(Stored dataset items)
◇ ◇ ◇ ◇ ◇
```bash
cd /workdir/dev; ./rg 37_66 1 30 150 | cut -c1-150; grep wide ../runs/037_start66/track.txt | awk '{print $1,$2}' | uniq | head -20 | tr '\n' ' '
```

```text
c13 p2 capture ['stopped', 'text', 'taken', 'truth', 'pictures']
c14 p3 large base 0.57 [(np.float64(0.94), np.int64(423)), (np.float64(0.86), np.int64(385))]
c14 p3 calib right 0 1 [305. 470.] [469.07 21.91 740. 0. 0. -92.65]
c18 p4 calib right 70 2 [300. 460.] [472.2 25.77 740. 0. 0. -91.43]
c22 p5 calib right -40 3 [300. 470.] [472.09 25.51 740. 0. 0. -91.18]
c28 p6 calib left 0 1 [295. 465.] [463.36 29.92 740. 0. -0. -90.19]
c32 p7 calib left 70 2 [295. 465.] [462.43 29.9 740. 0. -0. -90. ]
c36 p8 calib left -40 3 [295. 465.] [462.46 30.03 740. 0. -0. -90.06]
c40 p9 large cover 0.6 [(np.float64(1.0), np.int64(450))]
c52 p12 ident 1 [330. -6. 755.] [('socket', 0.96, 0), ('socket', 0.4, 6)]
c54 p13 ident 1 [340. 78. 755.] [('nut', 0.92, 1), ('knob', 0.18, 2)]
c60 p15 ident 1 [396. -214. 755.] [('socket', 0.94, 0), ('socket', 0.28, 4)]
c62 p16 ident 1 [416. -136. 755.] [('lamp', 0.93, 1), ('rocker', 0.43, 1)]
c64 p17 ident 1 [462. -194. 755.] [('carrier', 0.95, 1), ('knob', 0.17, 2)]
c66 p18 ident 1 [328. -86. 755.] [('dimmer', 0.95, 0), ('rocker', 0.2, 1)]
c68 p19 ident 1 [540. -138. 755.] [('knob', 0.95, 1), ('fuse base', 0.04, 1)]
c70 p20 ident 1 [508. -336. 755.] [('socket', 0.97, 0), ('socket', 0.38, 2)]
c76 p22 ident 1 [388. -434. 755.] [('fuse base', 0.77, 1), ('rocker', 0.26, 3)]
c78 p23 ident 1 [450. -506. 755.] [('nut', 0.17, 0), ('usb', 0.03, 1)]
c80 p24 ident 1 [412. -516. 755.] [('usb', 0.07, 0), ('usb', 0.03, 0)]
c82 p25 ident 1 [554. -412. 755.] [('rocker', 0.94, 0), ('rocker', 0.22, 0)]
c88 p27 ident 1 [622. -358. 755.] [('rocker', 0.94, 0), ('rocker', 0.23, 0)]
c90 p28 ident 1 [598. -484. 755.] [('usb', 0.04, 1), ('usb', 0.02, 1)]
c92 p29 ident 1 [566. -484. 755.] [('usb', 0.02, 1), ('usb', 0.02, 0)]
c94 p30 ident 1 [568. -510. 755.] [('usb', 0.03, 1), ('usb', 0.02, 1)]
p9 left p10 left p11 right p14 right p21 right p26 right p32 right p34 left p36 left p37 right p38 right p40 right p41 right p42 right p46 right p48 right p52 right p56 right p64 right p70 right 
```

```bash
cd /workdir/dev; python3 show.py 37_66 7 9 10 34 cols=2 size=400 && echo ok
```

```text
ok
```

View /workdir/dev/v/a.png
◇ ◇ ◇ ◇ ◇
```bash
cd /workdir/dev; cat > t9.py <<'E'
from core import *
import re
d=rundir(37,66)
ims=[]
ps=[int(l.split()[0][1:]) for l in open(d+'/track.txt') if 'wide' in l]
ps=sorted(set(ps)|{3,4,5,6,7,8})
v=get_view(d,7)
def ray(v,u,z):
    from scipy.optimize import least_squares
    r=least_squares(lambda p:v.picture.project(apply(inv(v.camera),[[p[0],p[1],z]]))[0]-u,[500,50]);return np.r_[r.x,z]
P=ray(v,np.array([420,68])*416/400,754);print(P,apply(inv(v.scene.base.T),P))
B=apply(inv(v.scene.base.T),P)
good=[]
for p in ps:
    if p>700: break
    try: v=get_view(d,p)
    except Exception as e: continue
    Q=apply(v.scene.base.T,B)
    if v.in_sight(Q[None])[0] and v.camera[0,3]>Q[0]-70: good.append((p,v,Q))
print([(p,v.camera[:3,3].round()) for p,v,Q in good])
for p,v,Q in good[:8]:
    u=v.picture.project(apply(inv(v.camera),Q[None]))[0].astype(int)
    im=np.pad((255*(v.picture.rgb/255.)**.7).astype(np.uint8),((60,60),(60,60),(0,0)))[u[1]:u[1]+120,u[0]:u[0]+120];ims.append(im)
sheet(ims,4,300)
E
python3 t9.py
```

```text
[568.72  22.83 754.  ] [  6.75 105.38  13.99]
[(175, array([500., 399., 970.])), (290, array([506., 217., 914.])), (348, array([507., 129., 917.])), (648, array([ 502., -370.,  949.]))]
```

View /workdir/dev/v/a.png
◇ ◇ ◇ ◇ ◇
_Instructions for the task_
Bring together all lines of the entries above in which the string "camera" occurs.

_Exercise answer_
    r=least_squares(lambda p:v.picture.project(apply(inv(v.camera),[[p[0],p[1],z]]))[0]-u,[500,50]);return np.r_[r.x,z]
    if v.in_sight(Q[None])[0] and v.camera[0,3]>Q[0]-70: good.append((p,v,Q))
print([(p,v.camera[:3,3].round()) for p,v,Q in good])
    u=v.picture.project(apply(inv(v.camera),Q[None]))[0].astype(int)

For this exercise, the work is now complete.